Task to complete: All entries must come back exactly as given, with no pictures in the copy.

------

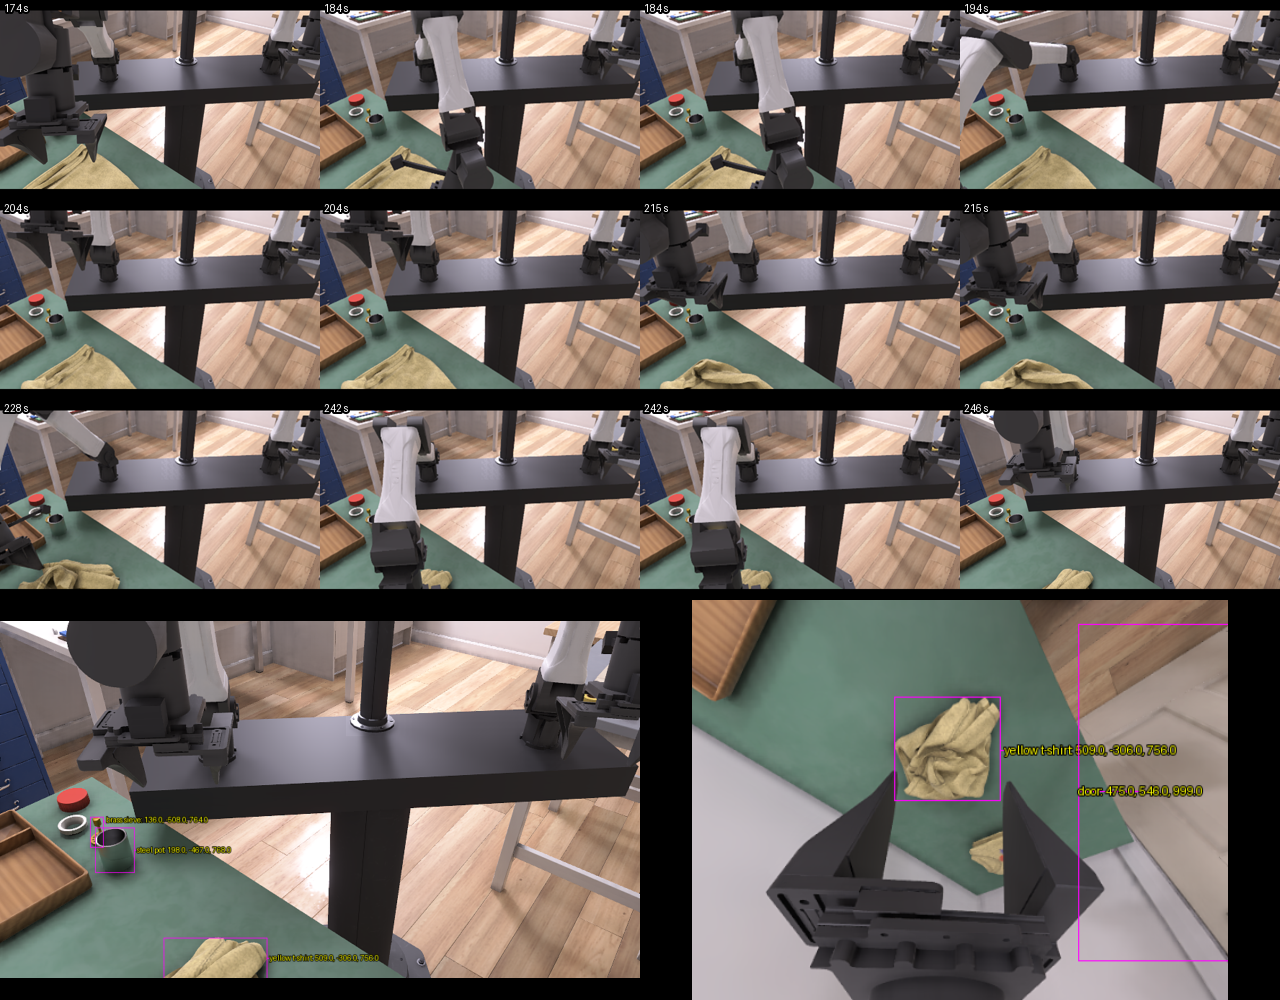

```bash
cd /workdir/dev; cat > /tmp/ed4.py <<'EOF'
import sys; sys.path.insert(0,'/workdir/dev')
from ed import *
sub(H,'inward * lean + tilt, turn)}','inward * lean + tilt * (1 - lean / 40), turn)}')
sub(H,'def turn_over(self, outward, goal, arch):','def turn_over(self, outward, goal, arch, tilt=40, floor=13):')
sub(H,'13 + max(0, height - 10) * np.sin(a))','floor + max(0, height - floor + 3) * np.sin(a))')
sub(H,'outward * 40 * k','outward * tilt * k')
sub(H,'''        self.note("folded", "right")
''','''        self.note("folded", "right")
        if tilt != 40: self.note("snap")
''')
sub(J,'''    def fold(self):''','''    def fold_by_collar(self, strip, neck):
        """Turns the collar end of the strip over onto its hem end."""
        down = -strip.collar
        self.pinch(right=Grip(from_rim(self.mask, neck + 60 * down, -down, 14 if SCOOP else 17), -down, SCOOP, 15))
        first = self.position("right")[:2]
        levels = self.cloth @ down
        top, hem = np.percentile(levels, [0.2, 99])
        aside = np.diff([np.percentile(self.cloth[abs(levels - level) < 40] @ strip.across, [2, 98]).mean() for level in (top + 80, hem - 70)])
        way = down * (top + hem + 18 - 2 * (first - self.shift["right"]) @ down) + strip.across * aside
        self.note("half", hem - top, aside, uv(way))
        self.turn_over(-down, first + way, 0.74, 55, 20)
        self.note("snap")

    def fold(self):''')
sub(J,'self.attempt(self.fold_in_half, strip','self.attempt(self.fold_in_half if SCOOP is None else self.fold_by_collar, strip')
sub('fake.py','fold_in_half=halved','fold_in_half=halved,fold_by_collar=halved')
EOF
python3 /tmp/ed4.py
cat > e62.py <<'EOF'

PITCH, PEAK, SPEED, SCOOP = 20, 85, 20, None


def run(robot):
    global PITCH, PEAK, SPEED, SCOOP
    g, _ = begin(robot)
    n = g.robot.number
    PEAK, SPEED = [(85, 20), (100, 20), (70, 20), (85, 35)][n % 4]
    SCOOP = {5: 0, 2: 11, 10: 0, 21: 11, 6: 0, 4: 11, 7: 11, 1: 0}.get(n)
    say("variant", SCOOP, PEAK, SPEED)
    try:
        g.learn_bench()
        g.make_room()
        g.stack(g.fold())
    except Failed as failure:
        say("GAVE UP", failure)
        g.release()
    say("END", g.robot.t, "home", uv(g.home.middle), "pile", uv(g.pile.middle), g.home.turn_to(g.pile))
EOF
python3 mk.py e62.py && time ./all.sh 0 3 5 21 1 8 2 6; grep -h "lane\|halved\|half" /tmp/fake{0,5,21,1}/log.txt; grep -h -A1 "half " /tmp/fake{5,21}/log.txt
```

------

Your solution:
```bash
cd /workdir/dev; cat > /tmp/ed4.py <<'EOF'
import sys; sys.path.insert(0,'/workdir/dev')
from ed import *
sub(H,'inward * lean + tilt, turn)}','inward * lean + tilt * (1 - lean / 40), turn)}')
sub(H,'def turn_over(self, outward, goal, arch):','def turn_over(self, outward, goal, arch, tilt=40, floor=13):')
sub(H,'13 + max(0, height - 10) * np.sin(a))','floor + max(0, height - floor + 3) * np.sin(a))')
sub(H,'outward * 40 * k','outward * tilt * k')
sub(H,'''        self.note("folded", "right")
''','''        self.note("folded", "right")
        if tilt != 40: self.note("snap")
''')
sub(J,'''    def fold(self):''','''    def fold_by_collar(self, strip, neck):
        """Turns the collar end of the strip over onto its hem end."""
        down = -strip.collar
        self.pinch(right=Grip(from_rim(self.mask, neck + 60 * down, -down, 14 if SCOOP else 17), -down, SCOOP, 15))
        first = self.position("right")[:2]
        levels = self.cloth @ down
        top, hem = np.percentile(levels, [0.2, 99])
        aside = np.diff([np.percentile(self.cloth[abs(levels - level) < 40] @ strip.across, [2, 98]).mean() for level in (top + 80, hem - 70)])
        way = down * (top + hem + 18 - 2 * (first - self.shift["right"]) @ down) + strip.across * aside
        self.note("half", hem - top, aside, uv(way))
        self.turn_over(-down, first + way, 0.74, 55, 20)
        self.note("snap")

    def fold(self):''')
sub(J,'self.attempt(self.fold_in_half, strip','self.attempt(self.fold_in_half if SCOOP is None else self.fold_by_collar, strip')
sub('fake.py','fold_in_half=halved','fold_in_half=halved,fold_by_collar=halved')
EOF
python3 /tmp/ed4.py
cat > e62.py <<'EOF'

PITCH, PEAK, SPEED, SCOOP = 20, 85, 20, None


def run(robot):
    global PITCH, PEAK, SPEED, SCOOP
    g, _ = begin(robot)
    n = g.robot.number
    PEAK, SPEED = [(85, 20), (100, 20), (70, 20), (85, 35)][n % 4]
    SCOOP = {5: 0, 2: 11, 10: 0, 21: 11, 6: 0, 4: 11, 7: 11, 1: 0}.get(n)
    say("variant", SCOOP, PEAK, SPEED)
    try:
        g.learn_bench()
        g.make_room()
        g.stack(g.fold())
    except Failed as failure:
        say("GAVE UP", failure)
        g.release()
    say("END", g.robot.t, "home", uv(g.home.middle), "pile", uv(g.pile.middle), g.home.turn_to(g.pile))
EOF
python3 mk.py e62.py && time ./all.sh 0 3 5 21 1 8 2 6; grep -h "lane\|halved\|half" /tmp/fake{0,5,21,1}/log.txt; grep -h -A1 "half " /tmp/fake{5,21}/log.txt
```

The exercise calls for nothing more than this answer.